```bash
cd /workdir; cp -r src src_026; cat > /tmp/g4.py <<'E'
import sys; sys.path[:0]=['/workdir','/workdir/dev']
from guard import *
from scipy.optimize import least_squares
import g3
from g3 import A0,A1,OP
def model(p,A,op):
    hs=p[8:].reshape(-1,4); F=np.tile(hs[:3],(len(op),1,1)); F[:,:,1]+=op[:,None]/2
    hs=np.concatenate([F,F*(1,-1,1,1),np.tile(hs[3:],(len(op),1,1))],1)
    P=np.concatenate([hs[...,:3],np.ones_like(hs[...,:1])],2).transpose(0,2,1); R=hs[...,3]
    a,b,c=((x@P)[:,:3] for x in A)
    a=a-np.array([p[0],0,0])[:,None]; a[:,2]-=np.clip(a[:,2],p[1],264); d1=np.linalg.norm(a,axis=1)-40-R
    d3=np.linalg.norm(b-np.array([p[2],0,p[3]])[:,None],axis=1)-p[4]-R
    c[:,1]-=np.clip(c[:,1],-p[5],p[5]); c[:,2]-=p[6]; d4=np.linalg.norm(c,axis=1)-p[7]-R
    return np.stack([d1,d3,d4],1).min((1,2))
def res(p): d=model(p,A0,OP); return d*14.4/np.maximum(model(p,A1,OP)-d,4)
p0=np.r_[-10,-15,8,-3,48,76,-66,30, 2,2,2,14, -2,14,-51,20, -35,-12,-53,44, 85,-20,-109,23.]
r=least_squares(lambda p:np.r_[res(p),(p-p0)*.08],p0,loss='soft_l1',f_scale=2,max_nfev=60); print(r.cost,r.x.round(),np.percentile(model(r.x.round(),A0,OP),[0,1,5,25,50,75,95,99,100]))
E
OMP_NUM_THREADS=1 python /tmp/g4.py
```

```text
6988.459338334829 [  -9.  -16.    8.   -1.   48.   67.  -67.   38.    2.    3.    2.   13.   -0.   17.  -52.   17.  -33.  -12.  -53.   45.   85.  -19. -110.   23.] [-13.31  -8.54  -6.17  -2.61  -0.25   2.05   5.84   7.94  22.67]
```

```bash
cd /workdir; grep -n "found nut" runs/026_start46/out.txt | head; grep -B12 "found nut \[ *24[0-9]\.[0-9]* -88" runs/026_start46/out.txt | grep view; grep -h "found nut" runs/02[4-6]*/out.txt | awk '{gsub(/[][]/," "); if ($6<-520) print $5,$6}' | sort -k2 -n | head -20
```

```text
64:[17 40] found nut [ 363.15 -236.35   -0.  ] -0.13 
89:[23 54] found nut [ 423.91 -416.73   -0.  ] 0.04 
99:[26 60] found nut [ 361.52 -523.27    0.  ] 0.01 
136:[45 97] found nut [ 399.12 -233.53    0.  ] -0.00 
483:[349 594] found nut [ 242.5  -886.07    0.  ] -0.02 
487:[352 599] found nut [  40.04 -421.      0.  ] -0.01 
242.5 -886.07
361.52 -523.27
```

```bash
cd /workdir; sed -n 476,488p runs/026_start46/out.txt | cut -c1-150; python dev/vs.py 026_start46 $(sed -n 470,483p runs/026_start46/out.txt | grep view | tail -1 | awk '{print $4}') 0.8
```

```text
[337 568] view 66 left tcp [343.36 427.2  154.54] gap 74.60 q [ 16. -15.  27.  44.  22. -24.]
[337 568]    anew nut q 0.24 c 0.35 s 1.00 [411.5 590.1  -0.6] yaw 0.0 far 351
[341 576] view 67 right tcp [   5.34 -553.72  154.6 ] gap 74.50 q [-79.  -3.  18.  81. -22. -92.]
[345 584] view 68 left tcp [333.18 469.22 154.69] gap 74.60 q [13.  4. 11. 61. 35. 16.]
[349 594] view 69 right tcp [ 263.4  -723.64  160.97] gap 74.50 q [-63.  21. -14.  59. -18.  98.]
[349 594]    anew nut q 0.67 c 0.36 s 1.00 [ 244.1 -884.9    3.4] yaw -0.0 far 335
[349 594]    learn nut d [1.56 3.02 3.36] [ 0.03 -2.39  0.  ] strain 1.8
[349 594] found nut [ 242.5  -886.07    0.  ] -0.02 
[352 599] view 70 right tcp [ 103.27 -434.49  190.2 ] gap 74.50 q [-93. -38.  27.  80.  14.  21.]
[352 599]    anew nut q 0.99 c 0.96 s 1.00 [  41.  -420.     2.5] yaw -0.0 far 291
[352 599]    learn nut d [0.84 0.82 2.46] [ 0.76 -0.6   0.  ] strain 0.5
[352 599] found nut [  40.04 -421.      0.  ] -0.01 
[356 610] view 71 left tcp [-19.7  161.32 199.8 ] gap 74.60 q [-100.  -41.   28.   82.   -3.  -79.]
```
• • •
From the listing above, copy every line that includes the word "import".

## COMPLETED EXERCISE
import sys; sys.path[:0]=['/workdir','/workdir/dev']
from guard import *
from scipy.optimize import least_squares
import g3
from g3 import A0,A1,OP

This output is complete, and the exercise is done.